Greetings, internets.

I am now so good at the mercenary artist lifestyle that I feel qualified to offer tips on care and feeding. I will now address soy. More specifically, soy in its pure form: soy protein powder.

Similar to flour in appearance and consistency, soy powder can be purchased in bulk from any granola-humping hippie-friendly outlet. I got mine at QFC last time. Added to macaroni and cheese, baked goods, or even the ubiquitous and infinitely versatile ramen noodle, soy protein powder provides much-needed protein to the not-yet-starving artist. I will admit that it does slightly change the taste and texture of foods, but stop whining.
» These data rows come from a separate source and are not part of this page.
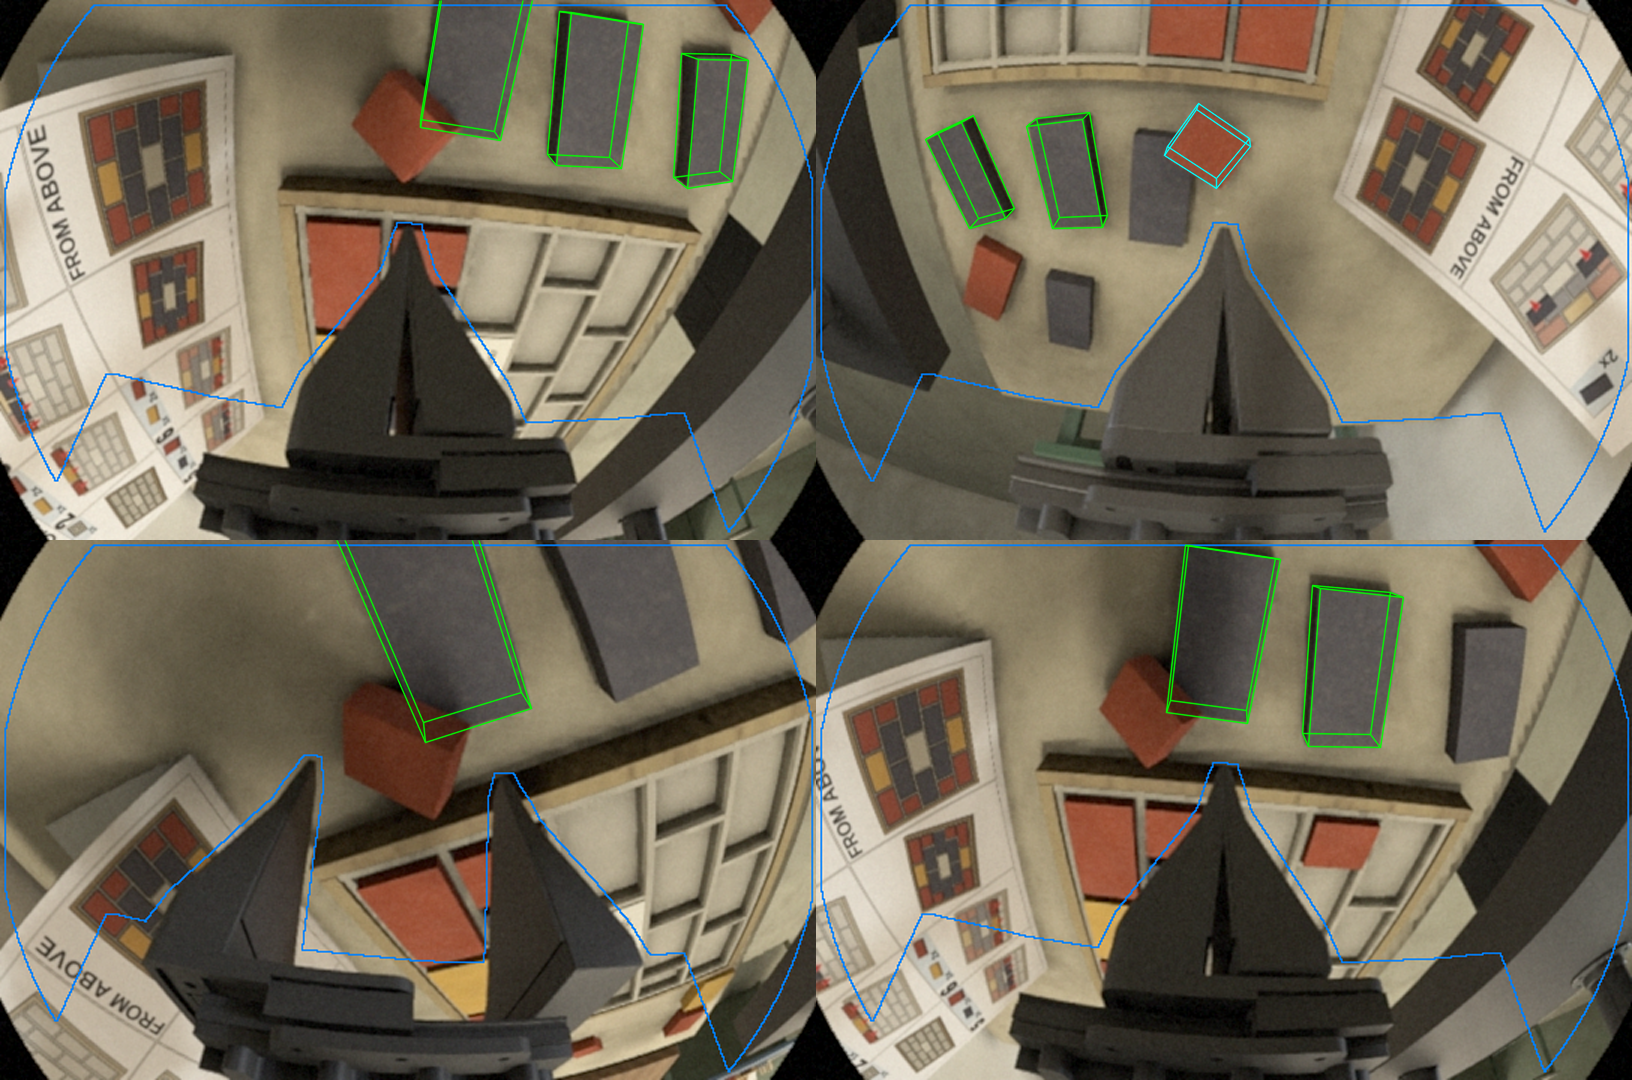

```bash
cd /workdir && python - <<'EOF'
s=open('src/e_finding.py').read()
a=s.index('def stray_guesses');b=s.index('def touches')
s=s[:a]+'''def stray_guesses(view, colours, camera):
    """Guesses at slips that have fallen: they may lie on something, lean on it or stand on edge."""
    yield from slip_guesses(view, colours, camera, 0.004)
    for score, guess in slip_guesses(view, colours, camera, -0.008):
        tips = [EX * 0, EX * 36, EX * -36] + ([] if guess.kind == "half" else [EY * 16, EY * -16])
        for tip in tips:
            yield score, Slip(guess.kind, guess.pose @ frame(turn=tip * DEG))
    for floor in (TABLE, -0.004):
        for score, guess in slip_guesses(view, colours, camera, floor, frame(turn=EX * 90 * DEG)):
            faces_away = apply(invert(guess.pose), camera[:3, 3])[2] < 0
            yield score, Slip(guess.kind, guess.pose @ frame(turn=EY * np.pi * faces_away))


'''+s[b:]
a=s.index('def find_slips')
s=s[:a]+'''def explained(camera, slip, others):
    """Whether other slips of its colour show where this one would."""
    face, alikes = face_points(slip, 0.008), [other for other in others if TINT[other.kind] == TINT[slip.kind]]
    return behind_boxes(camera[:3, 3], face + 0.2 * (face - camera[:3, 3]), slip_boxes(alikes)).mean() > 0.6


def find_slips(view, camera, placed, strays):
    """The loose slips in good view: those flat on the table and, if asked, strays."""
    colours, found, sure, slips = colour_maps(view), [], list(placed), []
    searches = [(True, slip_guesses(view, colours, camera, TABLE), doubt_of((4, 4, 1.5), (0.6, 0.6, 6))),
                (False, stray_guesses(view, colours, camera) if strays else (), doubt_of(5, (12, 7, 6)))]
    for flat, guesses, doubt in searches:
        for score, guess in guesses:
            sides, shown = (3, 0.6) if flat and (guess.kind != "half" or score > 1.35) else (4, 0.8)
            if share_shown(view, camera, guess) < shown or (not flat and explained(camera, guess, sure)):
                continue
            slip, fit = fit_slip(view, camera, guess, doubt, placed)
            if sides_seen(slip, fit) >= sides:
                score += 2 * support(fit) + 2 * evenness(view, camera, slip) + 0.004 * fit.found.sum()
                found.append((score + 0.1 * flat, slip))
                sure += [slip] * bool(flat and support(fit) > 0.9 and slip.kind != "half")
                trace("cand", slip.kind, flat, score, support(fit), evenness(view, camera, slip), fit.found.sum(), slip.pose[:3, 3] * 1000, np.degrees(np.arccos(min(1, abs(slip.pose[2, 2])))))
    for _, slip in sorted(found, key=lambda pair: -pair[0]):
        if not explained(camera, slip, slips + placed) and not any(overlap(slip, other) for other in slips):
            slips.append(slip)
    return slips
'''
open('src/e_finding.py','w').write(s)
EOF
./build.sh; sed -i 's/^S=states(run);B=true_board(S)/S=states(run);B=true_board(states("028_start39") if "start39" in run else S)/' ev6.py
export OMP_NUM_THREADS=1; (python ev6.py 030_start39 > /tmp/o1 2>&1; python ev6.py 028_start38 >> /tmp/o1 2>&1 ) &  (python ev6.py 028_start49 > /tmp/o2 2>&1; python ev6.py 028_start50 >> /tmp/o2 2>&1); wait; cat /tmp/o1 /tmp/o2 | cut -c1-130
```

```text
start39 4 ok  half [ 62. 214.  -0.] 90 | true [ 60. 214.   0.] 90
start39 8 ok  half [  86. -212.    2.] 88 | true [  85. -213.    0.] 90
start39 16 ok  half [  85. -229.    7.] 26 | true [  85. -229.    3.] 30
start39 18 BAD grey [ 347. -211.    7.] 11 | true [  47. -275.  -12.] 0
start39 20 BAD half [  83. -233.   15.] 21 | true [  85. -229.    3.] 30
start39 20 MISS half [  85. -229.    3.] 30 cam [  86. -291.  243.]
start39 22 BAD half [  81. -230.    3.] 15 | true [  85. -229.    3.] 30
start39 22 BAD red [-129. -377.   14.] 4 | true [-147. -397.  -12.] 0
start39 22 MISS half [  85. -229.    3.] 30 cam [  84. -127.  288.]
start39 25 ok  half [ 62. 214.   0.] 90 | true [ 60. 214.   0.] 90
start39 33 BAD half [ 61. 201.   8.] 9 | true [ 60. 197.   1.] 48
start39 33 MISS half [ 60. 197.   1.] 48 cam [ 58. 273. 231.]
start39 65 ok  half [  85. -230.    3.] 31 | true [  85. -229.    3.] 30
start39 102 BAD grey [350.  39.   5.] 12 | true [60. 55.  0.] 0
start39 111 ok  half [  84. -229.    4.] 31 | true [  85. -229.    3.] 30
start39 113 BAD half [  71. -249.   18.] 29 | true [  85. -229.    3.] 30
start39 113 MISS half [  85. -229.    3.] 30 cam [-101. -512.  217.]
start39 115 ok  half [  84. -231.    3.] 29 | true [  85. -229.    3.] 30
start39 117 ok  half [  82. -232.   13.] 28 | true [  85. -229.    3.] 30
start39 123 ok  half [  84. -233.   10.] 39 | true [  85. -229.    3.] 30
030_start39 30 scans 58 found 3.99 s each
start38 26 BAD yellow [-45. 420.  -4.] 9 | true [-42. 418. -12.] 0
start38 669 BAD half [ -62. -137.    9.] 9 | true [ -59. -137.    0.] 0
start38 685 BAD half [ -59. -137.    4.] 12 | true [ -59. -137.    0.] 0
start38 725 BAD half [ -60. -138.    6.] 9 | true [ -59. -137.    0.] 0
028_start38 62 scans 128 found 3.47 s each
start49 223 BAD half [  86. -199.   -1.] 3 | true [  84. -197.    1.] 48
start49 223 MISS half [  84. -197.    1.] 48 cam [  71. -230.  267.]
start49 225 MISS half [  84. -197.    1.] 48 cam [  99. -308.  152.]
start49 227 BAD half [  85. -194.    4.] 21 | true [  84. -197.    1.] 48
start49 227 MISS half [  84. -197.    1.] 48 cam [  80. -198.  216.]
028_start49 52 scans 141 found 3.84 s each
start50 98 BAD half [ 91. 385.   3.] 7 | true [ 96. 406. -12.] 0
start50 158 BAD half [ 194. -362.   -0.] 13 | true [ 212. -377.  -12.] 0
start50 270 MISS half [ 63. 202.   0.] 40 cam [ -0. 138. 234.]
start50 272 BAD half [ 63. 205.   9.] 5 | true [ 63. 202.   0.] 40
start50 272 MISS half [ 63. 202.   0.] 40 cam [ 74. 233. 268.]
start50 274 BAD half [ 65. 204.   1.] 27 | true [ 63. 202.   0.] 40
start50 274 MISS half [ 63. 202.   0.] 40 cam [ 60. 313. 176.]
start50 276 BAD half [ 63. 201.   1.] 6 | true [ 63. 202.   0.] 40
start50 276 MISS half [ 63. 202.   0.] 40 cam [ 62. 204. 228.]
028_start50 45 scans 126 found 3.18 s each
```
My kodiak bear-like ravenings for protein are only matched in ferocity by my terror of leaving my apartment. Thus it was that I found myself alone and hungry at 3AM, with nothing consumable within reach but olive oil, tap water and soy powder. And in that darkest night, my friends, was the soycake born. And borne. Screaming. Into my gaping maw.

Ingredients:

  • soy powder
  • water or milk
  • oil or butter or whatever for cooking
Special Bonus Stage: add seasonings or other junk; whatever you have lying around. I've used cinnamon, ginger, sugar, eggs, basil, salt, pepper, "chicken seasoning", miso, cream, etc. etc. etc. Depends on what you crave at that precise moment.

Now grease frying pan. Combine liquid and powder in bowl. Add liquid and blend until...blended, and vaguely pour- or scoop-able. The chunks never really go away. Ladle a blob into heated pan. Let sizzle. When golden around edges (which tend to bleed out a bit), use spatula or digging claws to shove thinned edges back towards the main mass. Flip. Shove.

When both sides are brownish or gold, up to you, remove from pan and consume however you wish. I just had an unseasoned one with cream cheese and a little strawberry jam. And of course butter. Soy tastes like rubber nothing, so it is the ideal butter vehicle.

In consistency, the finished cake is similar to an english muffin that has been run over by a truck. Thin, unfluffy, slightly bouncy. More-cooked bits are delightfully crunchy, and I am not being sarcastic about the delight. Tastes exactly like whatever you put on it.

I like them because they are cheap, yes, but also because I can destroy cravings for carbohydrates with one. Looks like a pancake, smells like a pancake, tastes like butter, good enough says the stupid, food-processing part of my brain, and cancels Defcarb 4. Actually it's better than a pancake because I'm full after eating ONE. Soycake for teh win.

This is my contribution to mankind. I am spent. Leave me to die.

(actually I have a sneaking suspicion that it could replace flour in a cookie recipe and be awesome, but I have yet to try it. I would show you a picture of the beast, but my camera is broken.)